Small, medium units ask for extension of STPI sops |
Key demands
Government must set up IT parks for SMEs with nominal occupation charges.
Must permit co-ownership of space at special economic zones.
Customs processing for electronic goods be carried out online to save time.
Government could look at providing bandwidth interoperability facilities.
Small and medium enterprises in the IT industry want extension of STPI sops and exemption from fringe benefit tax and service tax on office space rentals.
Mr Sankaran P. Raghunathan, President, IT-SME Association, said the government needs to set up IT parks for SMEs with nominal occupation charges and permit co-ownership of space at special economic zones (SEZs). Currently, only those companies buying at least 25 acres of land are allowed to set up operations in SEZs.
This came up in a discussion organised by the Federation of Indian Chambers of Commerce to talk out pre-budget issues of the industry. Govt contracts
Mr Raghunathan also suggested that a certain portion of government contracts be set aside for SMEs. Due to our small size we are currently being discriminated against in government contracts and PSU tenders, he said.
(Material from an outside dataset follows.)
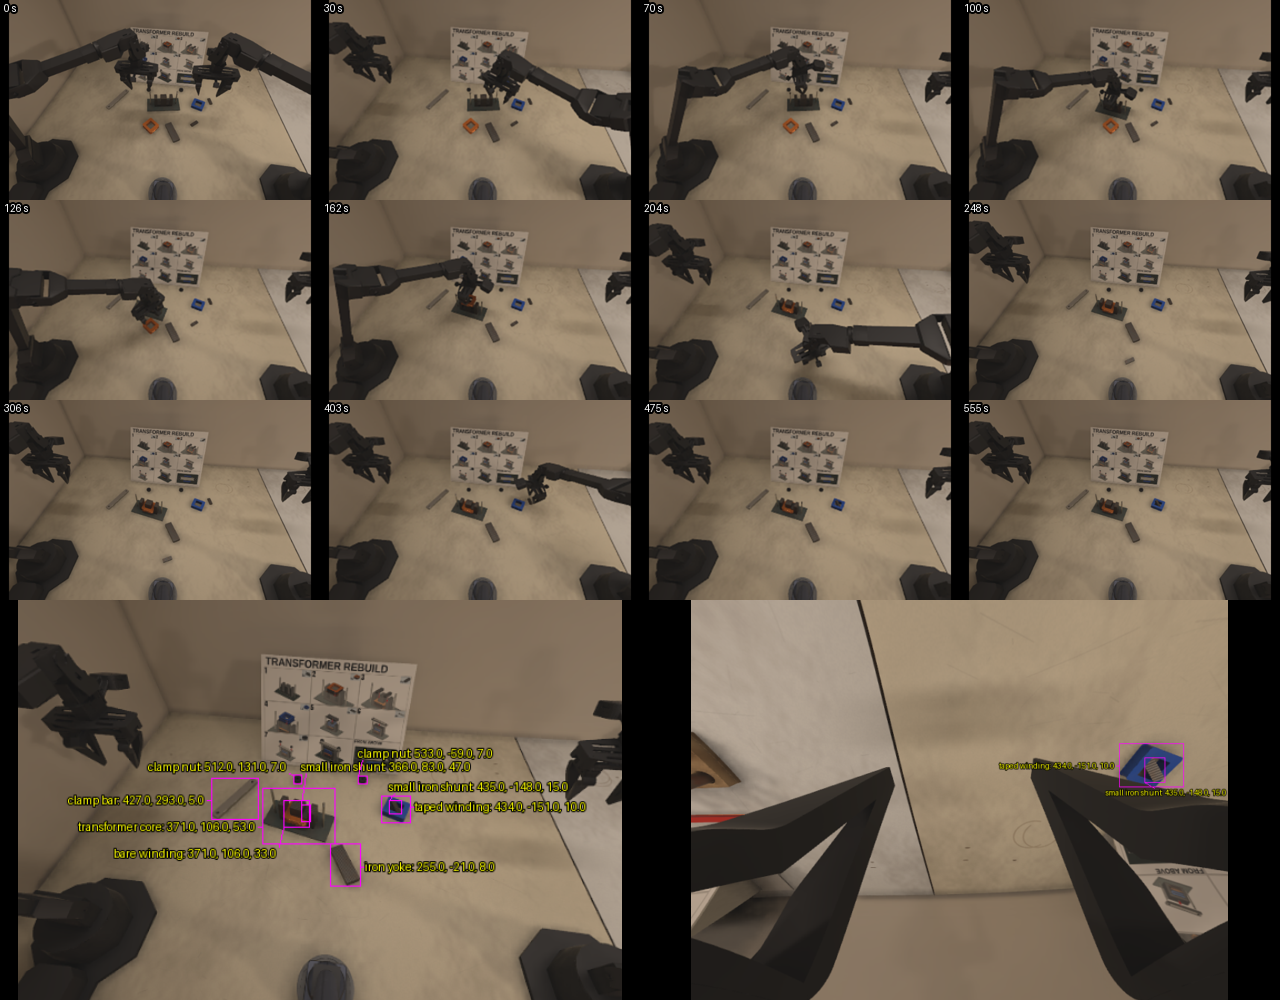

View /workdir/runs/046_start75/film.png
Mr D. Balakrishnan, Chief Operating Officer, SPEL Semiconductor Ltd, suggested that Customs processing for electronic goods be carried out online to save time.
He said that Korean companies such as LG and Samsung availed themselves of speedy Customs clearances in their countries and that India should also give similar preference to home-grown companies.
Mr Adi Saravanan, Founder and President of BPO company Allsec Technologies, said the government could look at providing bandwidth interoperability facilities.
This will ensure that companies spread their assets and offer same process capabilities to domestic and international projects. Currently, companies needs to get separate bandwidth to work on domestic and international projects.
SMEs currently contribute about $9 billion (about Rs 36,000 crore) to Indias total software and services revenues of $40 billion (about Rs 1.6 lakh crore). They are expected to contribute 40-50 per cent to total software and services revenues by 2010.